Because pregnancy proves intercourse, the question in this case is whether the victim’s pregnancy, taken with the presumption of innocence accorded the defendant, who denied any intercourse with the victim, entitle him to inquire about whether the victim had intercourse with someone other than him during the relevant time frame. Although I agree with the majority on this point, that such circumstances entitle the defendant to a limited voir dire, I do not think he is entitled, as of yet, to a new trial.

A voir dire hearing may fail to produce any evidence of sexual conduct by the victim during the relevant time frame. If that were to happen, the matter would end. Because disbelief of testimony does not constitute evidence of the contrary proposition, see Commonwealth v. Michaud, 389 Mass. 491, 498 (1983); Commonwealth v. Camerano, 42 Mass. App. Ct. 363,367 (1997), there would be nothing for a jury to consider and, therefore, no need for a new trial.3 Based upon my conclusion that the *94prosecutor’s closing argument does not necessitate a reversal of the defendant’s conviction but that the defendant was entitled to make inquiry on voir dire about the victim’s sexual conduct, I would affirm the defendant’s conviction and remand the matter to the Superior Court for a limited evidentiary hearing on the issue of the victim’s sexual conduct relevant to the time period in question and consideration of whether, as a result of that hearing, a new trial is warranted. Cf. Commonwealth v. Figueroa, 413 Mass. 193, 203-204 (1992), S.C., 422 Mass. 72 (1996).

During argument on the motion, defense counsel also sought to present evidence that the victim had been molested at age five by her mother’s boyfriend. On appeal, however, and as noted by the majority in note 4 of their opinion, ante at 85, the defendant does not press that claim.

Although the jury was free to disbelieve the mother’s explanation of her question to the victim, there was nothing in the evidence which contradicted her testimony on this point.

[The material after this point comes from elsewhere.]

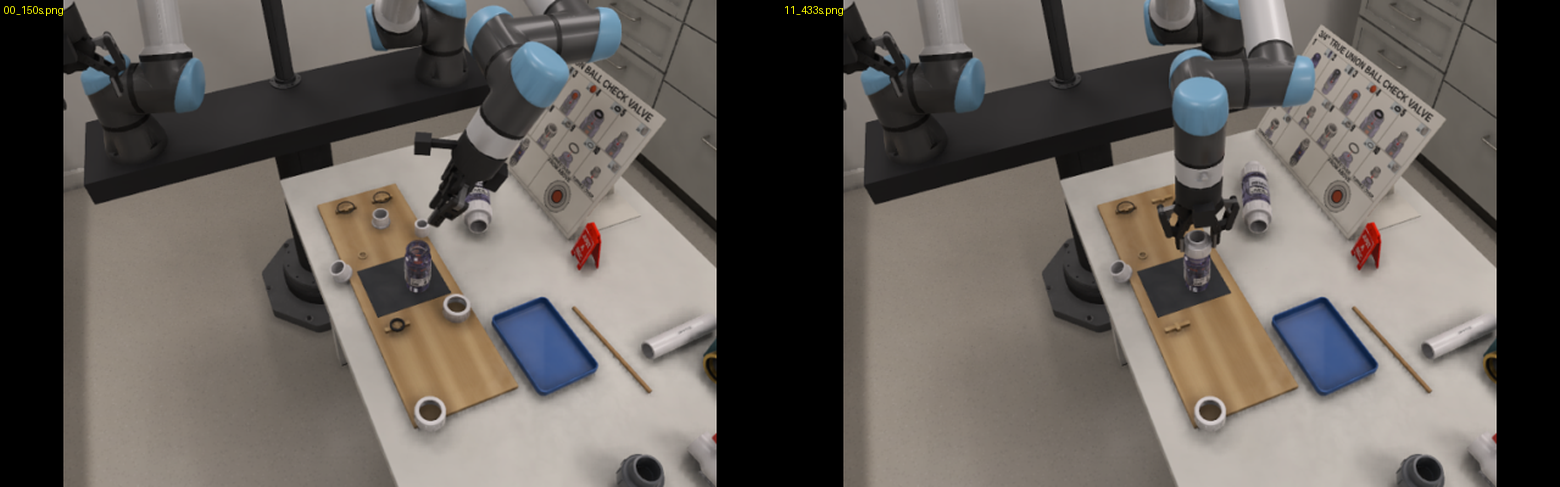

The majority, at note 5 of their opinion, ante at 88, state that the victim’s testimony, “I never had sex before,” was itself sufficient basis for allowing the defendant to inquire about her sexual conduct for purposes of impeaching her credibility. The trial judge understood the victim’s testimony to be that as the victim struggled with the defendant, she told him that she was scared, that she never had sex before. On that basis, the trial judge advised defense counsel that although she could not inquire about the victim’s sexual conduct, she was free to cross-examine the victim about what she said to the defendant. If there was doubt in defense counsel’s mind as to whether the victim’s testimony went only *94to her conversation with the defendant, or was a present assertion of fact, defense counsel chose not to pursue the issue.

Even assuming that the defendant had the right to impeach the victim’s credibility on account of that statement, that right would not be so broad as to allow an unlimited inquiry into the victim’s sexual history where there is a total absence of evidence to show that the victim had engaged, voluntarily, in intercourse in the past.